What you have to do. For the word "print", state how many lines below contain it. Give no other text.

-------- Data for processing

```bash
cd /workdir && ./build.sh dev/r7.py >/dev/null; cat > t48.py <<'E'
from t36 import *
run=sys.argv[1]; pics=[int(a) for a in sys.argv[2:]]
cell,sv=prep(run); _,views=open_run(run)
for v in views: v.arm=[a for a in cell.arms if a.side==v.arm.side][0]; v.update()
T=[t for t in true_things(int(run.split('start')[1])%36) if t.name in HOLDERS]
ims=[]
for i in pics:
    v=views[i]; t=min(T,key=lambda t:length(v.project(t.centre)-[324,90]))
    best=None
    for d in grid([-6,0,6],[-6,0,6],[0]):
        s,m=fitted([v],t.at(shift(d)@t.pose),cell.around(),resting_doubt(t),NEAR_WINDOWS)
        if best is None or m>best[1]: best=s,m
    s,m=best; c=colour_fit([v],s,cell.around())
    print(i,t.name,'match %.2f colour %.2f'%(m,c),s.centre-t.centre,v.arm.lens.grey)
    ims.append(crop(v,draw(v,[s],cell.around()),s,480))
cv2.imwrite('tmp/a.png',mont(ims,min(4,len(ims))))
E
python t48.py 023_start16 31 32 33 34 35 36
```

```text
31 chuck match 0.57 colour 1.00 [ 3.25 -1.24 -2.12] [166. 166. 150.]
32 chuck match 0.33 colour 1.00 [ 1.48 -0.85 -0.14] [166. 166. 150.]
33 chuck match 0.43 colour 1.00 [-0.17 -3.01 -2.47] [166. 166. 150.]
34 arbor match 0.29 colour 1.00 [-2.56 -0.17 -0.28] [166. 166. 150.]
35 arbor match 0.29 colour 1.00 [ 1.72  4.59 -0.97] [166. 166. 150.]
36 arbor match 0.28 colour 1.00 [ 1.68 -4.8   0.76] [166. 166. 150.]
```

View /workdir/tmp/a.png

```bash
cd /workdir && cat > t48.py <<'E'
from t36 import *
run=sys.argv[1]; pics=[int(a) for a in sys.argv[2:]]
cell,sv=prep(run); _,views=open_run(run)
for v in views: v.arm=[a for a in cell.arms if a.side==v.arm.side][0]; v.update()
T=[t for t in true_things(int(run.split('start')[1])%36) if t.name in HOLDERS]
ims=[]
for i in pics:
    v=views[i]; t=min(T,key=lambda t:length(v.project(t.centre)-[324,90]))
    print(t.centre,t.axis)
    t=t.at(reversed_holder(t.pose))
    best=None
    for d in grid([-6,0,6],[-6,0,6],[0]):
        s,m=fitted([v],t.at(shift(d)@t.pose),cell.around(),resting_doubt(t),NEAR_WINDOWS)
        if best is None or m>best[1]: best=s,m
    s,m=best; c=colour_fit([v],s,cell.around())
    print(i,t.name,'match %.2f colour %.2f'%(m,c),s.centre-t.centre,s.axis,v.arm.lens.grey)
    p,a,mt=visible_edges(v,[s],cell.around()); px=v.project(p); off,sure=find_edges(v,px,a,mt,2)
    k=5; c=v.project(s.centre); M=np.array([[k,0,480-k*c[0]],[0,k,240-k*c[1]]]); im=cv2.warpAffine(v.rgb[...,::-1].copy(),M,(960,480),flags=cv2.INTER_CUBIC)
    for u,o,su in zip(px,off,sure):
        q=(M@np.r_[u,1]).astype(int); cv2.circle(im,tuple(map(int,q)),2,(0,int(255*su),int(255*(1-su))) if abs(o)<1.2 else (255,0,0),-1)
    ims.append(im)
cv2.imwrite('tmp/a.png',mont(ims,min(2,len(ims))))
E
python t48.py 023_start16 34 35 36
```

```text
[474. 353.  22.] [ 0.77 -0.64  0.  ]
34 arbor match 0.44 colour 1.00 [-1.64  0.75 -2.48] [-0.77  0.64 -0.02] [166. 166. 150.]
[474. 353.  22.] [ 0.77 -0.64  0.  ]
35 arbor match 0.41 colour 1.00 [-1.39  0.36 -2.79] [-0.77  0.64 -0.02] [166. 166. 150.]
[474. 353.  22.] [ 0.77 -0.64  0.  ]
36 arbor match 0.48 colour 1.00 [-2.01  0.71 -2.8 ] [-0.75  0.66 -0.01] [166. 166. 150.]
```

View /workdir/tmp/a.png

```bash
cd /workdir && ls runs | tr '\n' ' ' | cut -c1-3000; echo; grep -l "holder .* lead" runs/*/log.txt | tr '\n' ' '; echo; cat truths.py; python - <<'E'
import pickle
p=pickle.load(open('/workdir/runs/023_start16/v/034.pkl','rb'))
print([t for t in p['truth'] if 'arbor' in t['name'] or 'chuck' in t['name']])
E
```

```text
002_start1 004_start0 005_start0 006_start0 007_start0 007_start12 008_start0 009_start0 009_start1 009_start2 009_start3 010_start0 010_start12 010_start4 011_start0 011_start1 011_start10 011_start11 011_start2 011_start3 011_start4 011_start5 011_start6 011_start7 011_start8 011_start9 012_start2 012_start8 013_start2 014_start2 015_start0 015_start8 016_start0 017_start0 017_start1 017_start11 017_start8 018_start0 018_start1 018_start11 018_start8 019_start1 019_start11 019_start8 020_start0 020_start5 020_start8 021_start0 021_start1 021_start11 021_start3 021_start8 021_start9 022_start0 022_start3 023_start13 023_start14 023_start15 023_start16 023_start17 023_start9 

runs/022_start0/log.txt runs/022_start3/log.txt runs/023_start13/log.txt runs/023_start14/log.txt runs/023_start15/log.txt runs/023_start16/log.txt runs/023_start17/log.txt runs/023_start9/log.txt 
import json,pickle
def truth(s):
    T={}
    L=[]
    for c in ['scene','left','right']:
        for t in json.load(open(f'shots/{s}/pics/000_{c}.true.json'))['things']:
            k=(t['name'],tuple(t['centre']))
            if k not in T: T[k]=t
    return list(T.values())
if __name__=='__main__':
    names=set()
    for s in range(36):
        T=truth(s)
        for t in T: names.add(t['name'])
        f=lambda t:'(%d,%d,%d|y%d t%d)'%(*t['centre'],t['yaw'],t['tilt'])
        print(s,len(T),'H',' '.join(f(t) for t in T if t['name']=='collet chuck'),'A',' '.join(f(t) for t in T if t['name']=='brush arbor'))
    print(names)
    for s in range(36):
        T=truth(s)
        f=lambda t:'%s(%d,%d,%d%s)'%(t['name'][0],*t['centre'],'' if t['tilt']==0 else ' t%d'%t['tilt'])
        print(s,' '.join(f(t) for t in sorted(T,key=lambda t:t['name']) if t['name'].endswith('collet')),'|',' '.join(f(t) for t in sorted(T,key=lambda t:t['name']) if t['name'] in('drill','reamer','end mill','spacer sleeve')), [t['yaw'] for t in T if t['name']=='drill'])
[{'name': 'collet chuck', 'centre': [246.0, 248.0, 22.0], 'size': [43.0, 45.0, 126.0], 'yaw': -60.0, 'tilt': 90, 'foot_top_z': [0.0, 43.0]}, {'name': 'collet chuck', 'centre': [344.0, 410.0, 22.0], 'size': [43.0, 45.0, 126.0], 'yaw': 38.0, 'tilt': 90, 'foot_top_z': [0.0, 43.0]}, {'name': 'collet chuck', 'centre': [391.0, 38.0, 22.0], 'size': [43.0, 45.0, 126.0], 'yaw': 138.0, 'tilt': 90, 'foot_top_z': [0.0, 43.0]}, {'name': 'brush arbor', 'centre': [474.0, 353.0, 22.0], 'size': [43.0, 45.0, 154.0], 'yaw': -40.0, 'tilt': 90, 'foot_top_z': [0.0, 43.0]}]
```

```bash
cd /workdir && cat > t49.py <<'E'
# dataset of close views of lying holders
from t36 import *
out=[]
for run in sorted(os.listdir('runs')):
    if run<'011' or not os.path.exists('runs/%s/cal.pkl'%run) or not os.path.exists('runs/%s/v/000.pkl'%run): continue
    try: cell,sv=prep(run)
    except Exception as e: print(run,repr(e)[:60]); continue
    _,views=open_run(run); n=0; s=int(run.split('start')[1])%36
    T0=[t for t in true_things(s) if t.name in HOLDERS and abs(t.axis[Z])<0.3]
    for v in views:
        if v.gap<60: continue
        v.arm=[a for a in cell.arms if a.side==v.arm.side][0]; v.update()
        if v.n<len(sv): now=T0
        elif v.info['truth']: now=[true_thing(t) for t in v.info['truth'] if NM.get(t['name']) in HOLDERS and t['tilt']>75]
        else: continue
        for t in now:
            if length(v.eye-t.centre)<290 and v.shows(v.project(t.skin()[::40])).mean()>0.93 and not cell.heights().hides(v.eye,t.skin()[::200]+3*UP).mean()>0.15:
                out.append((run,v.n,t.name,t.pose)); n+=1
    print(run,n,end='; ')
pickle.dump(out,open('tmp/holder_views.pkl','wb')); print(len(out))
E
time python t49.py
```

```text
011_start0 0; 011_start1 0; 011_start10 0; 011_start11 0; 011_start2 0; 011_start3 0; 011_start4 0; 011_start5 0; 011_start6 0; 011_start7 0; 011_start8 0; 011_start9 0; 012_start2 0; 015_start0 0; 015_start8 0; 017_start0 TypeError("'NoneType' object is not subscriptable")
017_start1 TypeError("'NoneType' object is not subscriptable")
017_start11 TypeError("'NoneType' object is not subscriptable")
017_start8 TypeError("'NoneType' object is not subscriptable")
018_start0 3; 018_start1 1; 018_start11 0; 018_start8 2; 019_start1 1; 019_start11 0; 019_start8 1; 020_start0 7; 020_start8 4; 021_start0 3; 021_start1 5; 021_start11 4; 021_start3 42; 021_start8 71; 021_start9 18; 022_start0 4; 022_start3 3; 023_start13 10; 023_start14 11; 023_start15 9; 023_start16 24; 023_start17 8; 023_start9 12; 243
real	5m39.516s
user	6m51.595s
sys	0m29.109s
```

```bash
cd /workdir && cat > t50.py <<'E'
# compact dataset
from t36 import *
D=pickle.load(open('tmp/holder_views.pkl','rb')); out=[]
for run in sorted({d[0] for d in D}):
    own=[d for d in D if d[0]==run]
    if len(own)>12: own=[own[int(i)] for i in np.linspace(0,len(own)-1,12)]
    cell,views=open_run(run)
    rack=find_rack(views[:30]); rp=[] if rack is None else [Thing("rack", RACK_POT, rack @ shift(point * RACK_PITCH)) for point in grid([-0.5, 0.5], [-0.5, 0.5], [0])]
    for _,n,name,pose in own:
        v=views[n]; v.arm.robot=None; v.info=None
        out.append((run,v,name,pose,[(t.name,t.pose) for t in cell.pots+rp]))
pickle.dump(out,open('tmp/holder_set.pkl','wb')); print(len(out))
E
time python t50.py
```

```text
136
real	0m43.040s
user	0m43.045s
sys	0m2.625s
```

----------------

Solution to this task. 11